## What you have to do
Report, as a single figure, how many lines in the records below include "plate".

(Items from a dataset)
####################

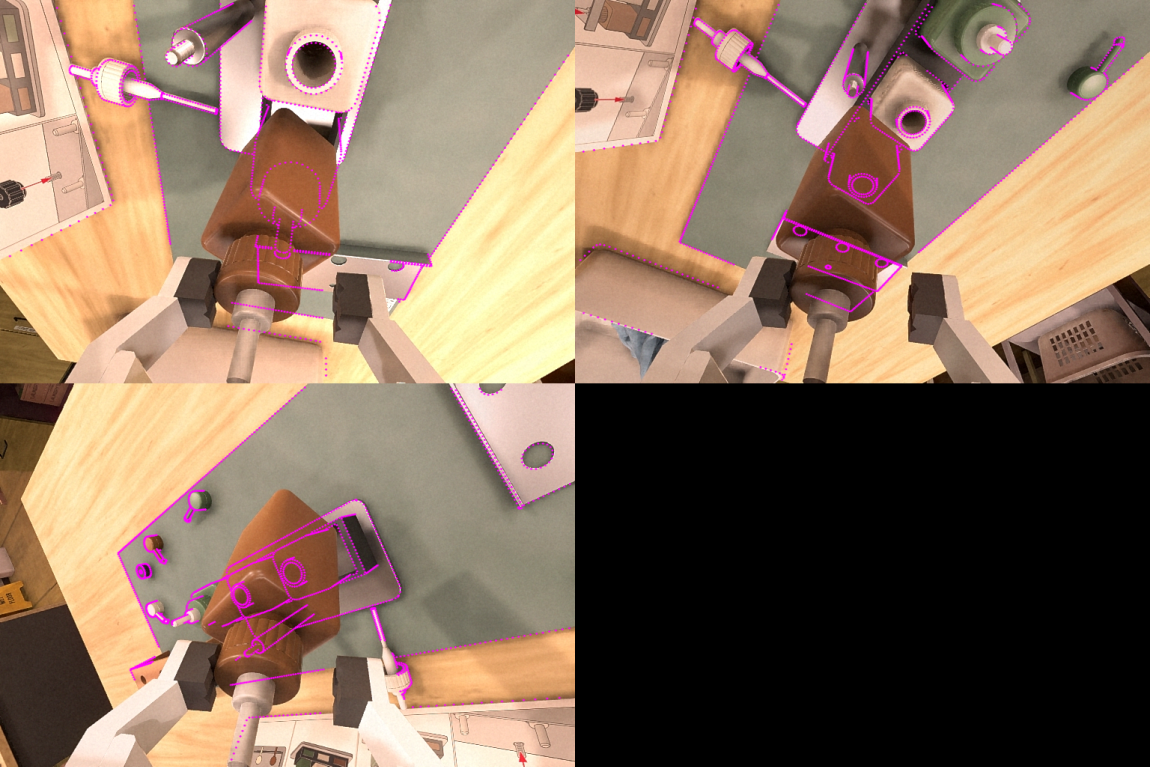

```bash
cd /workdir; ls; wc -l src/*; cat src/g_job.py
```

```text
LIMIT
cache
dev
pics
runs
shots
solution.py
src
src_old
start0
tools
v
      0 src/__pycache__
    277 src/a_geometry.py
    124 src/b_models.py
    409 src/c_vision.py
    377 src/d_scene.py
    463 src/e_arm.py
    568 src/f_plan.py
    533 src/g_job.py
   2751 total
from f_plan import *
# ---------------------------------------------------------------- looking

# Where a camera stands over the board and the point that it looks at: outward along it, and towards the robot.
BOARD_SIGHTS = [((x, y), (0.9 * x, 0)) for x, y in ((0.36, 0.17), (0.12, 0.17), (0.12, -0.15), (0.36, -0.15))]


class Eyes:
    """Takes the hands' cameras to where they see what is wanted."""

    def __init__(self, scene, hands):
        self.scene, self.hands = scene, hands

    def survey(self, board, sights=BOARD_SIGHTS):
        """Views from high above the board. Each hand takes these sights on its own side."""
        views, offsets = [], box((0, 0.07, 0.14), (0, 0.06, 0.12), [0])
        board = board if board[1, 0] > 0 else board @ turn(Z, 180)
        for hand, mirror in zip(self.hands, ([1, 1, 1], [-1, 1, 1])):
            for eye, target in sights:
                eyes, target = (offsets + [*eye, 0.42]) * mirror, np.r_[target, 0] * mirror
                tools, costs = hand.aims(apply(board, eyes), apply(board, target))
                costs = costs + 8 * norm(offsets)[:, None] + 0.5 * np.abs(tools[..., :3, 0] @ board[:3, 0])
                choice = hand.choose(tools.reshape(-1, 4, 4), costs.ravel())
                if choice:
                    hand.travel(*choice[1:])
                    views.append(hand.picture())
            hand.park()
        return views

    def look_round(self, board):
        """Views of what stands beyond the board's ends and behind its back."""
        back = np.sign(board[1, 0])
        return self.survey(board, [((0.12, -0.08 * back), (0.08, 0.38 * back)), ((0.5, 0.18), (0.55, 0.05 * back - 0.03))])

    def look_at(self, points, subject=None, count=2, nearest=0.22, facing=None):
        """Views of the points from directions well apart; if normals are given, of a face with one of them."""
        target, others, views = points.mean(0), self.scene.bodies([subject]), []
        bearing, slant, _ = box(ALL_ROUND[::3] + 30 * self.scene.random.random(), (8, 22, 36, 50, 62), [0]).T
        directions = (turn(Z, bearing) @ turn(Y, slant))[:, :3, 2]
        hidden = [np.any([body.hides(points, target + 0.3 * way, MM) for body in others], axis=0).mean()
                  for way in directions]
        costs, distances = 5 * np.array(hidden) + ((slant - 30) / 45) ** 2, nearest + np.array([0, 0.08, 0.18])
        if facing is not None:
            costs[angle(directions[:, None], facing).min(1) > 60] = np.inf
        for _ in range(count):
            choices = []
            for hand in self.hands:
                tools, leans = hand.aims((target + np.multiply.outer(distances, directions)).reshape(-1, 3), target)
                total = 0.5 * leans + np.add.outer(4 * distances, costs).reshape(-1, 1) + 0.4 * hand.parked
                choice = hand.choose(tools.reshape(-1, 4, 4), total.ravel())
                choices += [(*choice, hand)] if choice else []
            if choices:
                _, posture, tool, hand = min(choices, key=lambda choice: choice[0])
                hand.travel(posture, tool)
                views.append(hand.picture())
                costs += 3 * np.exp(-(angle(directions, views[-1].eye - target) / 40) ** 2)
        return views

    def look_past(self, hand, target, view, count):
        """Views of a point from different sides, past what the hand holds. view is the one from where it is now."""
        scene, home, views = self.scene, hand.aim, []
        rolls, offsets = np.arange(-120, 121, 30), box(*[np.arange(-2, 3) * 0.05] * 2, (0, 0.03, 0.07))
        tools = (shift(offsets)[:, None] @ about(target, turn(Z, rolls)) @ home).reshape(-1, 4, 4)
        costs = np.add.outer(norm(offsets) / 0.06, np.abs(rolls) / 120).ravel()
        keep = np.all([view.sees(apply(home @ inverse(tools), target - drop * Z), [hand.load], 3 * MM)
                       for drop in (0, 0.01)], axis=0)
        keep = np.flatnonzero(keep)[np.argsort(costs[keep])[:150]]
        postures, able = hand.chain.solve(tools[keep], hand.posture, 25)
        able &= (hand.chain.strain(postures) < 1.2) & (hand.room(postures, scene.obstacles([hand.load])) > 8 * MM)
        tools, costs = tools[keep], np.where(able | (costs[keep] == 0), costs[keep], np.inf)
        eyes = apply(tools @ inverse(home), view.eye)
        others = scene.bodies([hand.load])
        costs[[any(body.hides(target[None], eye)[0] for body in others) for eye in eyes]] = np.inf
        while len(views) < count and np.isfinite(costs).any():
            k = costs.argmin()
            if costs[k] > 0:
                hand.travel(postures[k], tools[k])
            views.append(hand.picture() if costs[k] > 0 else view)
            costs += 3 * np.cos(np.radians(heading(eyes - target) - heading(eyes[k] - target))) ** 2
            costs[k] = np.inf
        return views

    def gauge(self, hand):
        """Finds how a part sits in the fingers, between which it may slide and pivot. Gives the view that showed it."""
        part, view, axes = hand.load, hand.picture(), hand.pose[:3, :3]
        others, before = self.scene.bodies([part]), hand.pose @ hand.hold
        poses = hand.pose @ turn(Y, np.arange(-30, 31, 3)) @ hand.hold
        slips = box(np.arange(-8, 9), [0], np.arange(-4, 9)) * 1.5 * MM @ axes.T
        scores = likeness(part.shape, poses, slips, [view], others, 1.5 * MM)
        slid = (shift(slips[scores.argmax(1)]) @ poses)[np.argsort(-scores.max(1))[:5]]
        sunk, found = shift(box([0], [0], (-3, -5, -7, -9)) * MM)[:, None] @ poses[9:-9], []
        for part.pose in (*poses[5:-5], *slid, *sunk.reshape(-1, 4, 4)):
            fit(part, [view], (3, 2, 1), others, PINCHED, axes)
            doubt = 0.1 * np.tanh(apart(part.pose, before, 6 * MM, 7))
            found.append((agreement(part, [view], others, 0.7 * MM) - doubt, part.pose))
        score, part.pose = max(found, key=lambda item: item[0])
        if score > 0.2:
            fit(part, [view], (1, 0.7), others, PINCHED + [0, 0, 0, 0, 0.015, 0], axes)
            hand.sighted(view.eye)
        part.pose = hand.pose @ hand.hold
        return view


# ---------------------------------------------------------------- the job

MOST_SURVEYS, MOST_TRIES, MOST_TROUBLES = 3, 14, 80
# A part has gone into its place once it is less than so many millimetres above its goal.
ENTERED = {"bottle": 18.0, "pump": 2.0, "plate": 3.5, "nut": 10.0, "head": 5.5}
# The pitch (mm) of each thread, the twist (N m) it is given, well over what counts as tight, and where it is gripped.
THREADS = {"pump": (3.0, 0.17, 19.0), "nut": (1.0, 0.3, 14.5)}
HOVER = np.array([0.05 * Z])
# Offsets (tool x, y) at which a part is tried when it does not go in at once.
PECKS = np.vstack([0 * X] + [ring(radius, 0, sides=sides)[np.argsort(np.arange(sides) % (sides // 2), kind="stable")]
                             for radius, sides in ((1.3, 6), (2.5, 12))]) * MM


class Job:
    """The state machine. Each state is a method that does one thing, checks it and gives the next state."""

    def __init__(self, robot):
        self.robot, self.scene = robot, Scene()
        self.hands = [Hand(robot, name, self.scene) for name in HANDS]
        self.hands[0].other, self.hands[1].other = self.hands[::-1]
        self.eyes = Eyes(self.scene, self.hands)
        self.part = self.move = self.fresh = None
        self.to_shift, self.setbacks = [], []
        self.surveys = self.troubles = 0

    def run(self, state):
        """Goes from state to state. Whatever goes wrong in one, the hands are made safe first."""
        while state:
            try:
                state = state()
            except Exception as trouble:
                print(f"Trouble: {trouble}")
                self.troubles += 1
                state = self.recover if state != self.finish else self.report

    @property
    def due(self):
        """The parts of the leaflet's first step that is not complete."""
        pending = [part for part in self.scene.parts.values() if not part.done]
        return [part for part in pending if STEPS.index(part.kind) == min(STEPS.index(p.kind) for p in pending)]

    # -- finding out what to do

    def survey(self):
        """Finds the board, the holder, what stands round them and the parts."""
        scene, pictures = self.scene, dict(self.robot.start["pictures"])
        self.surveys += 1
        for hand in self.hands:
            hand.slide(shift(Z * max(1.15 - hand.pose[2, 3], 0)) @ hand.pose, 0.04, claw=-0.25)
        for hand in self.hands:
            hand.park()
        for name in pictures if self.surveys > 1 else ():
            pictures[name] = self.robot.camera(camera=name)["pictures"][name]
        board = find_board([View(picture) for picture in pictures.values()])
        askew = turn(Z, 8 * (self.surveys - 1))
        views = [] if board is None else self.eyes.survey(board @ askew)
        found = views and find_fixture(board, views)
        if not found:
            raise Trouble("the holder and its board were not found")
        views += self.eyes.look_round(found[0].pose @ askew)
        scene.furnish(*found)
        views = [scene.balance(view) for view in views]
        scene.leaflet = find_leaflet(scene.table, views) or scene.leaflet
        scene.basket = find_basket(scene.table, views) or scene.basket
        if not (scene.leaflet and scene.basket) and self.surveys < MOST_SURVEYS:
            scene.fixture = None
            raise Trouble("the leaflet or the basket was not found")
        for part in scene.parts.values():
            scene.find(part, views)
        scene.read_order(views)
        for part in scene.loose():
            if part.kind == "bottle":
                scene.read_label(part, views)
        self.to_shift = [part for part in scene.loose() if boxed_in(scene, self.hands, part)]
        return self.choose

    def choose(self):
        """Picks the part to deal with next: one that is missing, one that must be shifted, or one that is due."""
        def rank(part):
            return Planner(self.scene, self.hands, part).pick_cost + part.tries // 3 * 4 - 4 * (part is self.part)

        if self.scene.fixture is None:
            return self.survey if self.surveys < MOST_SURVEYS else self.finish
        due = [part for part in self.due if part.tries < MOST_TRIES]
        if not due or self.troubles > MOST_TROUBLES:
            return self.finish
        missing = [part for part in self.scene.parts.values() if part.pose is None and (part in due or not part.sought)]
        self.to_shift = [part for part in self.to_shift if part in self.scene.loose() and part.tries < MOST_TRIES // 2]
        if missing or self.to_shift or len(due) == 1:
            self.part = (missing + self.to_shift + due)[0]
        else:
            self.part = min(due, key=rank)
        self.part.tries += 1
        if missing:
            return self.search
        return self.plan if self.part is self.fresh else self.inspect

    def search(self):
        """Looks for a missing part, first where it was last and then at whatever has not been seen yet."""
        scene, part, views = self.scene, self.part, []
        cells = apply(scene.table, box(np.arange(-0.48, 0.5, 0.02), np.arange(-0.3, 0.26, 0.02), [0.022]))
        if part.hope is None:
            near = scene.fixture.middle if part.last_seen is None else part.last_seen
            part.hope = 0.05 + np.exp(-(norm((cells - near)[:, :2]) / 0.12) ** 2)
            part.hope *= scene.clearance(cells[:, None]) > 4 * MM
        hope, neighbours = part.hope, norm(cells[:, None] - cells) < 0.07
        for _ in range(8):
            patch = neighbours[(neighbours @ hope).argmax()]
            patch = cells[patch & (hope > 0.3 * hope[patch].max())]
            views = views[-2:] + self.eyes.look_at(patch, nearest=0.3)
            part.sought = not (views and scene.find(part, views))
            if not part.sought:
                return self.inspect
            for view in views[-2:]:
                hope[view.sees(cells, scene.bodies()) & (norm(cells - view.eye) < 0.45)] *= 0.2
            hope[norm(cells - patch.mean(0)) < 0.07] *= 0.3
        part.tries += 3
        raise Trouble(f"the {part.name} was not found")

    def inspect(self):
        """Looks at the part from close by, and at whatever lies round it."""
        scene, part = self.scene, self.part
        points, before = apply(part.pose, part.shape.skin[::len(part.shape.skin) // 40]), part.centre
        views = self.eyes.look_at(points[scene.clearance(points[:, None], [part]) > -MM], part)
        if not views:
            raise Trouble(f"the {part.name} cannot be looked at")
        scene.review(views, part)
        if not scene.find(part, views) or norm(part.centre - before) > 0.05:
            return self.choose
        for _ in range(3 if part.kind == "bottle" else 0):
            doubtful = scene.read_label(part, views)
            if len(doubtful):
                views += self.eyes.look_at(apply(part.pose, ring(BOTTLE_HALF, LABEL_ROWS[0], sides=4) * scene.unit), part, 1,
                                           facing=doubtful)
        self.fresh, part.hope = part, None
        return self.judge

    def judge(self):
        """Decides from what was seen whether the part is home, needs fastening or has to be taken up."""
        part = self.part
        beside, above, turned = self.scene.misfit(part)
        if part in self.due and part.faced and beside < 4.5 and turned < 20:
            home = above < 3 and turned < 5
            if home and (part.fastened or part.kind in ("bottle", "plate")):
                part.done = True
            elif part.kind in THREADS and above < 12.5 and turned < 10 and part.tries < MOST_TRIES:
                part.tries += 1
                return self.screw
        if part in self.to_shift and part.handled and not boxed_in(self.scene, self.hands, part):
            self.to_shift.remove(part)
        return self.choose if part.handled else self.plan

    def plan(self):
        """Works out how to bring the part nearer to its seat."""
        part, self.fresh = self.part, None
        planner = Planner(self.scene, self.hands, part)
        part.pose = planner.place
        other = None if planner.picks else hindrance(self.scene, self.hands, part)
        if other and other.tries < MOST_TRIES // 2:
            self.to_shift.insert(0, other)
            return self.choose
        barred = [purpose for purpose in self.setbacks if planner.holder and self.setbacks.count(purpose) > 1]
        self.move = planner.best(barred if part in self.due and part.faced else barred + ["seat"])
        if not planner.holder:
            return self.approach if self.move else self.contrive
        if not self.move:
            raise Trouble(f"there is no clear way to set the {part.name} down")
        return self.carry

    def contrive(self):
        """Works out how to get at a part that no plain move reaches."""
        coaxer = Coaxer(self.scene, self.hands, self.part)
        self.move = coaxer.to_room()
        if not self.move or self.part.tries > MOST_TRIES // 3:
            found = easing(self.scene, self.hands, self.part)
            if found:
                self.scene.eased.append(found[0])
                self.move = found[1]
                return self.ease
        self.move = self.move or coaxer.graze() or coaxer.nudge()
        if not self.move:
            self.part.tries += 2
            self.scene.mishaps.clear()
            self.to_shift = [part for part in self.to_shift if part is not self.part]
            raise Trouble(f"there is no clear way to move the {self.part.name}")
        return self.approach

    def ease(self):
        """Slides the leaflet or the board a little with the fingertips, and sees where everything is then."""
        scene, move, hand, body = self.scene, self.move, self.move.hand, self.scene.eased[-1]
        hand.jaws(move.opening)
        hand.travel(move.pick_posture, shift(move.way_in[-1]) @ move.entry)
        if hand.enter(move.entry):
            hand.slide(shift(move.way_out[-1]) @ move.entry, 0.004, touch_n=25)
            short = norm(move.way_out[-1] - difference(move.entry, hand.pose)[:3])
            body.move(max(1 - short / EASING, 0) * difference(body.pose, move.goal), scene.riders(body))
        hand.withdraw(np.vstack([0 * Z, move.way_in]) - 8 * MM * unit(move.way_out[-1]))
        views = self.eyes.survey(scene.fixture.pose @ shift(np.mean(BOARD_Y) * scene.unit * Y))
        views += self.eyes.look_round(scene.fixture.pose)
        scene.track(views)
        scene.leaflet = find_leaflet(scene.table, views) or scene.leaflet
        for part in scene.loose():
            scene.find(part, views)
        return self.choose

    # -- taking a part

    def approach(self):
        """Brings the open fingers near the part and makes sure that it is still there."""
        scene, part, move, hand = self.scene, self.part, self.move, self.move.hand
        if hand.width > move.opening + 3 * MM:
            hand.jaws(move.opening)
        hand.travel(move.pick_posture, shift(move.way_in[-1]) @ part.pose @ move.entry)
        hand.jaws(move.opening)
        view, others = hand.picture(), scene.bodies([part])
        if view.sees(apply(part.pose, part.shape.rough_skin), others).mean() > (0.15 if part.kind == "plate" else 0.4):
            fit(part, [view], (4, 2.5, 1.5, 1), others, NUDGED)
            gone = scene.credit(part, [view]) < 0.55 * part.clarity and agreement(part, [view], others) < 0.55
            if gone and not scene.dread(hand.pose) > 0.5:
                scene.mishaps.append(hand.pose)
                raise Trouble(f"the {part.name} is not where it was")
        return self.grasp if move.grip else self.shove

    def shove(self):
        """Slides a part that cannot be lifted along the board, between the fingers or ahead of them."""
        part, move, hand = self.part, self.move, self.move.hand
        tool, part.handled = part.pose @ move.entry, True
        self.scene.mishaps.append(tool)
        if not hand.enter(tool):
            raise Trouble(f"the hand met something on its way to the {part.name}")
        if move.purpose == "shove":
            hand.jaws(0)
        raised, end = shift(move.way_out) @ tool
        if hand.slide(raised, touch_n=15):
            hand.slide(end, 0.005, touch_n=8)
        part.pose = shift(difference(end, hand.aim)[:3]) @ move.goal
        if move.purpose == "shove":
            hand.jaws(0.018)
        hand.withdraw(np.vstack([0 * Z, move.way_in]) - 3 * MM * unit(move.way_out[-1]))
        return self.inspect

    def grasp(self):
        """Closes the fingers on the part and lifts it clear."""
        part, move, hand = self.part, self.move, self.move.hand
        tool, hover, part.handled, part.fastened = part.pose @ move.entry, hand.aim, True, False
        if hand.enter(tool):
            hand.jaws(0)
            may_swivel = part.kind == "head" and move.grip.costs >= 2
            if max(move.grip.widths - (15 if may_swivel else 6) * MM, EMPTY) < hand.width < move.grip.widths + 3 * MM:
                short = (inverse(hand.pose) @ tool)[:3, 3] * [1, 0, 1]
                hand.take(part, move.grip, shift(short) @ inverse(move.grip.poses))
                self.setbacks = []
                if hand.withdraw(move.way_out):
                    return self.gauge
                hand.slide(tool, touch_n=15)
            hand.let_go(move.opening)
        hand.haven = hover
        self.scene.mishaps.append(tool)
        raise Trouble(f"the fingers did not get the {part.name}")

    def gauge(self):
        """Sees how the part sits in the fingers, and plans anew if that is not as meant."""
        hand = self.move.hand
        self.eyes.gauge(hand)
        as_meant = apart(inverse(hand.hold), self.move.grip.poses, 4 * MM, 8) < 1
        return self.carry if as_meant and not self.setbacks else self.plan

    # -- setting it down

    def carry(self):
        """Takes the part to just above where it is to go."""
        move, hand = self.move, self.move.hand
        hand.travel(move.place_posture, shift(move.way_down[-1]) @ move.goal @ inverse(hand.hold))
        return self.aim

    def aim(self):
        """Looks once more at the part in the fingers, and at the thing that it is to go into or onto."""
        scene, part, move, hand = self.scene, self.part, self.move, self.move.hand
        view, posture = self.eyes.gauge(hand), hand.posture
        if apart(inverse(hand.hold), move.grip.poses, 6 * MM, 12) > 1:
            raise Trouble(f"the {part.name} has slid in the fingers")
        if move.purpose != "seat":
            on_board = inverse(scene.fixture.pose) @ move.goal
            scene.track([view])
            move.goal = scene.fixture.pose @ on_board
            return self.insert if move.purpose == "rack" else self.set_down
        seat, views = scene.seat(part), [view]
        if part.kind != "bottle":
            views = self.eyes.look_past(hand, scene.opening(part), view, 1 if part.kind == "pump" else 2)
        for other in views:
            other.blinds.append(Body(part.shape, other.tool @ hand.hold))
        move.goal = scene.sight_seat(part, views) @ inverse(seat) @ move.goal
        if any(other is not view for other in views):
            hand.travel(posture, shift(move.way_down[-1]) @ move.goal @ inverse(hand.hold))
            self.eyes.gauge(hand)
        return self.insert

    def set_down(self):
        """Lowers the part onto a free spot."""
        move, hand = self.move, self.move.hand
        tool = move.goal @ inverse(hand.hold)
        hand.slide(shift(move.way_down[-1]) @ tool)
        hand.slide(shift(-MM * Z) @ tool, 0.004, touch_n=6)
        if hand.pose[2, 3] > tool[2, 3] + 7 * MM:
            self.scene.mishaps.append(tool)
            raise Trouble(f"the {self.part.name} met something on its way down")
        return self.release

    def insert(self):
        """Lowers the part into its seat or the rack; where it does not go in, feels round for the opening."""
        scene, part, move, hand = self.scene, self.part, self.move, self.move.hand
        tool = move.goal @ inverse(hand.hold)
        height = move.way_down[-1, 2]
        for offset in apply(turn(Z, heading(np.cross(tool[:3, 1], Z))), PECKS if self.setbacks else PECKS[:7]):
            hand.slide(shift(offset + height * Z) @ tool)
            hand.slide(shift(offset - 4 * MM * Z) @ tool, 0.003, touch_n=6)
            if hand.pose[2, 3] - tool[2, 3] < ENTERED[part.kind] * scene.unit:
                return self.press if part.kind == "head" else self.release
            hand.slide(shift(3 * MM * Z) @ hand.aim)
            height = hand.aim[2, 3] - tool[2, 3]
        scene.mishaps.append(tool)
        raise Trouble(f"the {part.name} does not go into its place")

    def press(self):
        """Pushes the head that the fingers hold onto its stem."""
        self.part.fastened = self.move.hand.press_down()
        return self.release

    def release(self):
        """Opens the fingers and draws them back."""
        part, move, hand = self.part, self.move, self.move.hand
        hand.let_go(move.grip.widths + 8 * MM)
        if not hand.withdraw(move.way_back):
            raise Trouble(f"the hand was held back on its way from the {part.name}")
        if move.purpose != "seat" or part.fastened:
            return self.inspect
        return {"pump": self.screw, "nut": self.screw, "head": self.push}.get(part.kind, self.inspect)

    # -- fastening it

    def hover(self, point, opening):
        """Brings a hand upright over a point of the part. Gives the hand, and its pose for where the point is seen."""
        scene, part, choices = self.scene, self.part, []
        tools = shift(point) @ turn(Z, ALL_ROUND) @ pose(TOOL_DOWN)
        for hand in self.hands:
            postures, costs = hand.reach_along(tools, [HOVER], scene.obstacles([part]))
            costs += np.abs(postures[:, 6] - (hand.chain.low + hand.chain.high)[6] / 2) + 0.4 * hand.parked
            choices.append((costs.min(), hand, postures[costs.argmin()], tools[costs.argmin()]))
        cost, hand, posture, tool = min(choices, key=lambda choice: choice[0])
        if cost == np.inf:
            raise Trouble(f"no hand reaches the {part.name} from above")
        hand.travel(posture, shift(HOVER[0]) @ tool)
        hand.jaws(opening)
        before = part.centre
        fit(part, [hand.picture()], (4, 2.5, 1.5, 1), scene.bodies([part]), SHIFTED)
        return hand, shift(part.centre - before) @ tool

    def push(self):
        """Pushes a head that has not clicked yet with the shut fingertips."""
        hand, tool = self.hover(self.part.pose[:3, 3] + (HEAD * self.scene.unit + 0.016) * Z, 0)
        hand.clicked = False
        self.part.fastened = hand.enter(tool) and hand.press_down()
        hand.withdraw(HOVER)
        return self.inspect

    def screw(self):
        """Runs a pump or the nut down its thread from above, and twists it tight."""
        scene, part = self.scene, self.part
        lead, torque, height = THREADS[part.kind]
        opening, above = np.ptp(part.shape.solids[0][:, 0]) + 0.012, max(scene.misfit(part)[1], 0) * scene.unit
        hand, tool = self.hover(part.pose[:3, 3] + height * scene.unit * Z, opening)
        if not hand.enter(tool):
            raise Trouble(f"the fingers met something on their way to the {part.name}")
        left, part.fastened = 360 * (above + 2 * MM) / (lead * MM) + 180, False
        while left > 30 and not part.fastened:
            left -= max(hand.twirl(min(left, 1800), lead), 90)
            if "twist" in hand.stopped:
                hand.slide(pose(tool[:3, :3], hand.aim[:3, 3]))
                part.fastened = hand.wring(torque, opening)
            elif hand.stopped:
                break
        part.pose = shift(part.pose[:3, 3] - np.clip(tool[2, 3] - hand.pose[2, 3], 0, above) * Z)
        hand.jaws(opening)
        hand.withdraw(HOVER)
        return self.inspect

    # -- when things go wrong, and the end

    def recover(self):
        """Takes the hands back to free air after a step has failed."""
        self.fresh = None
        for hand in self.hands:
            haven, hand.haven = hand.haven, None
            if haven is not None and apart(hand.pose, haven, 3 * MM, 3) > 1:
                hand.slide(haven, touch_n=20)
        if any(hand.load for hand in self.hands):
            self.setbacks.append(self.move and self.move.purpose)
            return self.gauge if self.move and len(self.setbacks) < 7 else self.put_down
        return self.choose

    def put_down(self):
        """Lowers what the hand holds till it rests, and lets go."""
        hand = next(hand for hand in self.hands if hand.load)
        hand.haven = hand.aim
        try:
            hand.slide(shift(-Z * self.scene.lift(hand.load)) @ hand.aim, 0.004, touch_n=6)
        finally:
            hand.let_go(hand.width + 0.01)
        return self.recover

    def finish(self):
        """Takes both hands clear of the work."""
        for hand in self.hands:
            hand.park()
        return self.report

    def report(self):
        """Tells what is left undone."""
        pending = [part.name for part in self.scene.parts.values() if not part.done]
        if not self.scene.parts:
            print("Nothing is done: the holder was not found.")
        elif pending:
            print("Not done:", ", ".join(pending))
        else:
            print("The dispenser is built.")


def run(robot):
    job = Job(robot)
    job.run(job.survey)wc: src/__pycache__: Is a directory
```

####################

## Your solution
3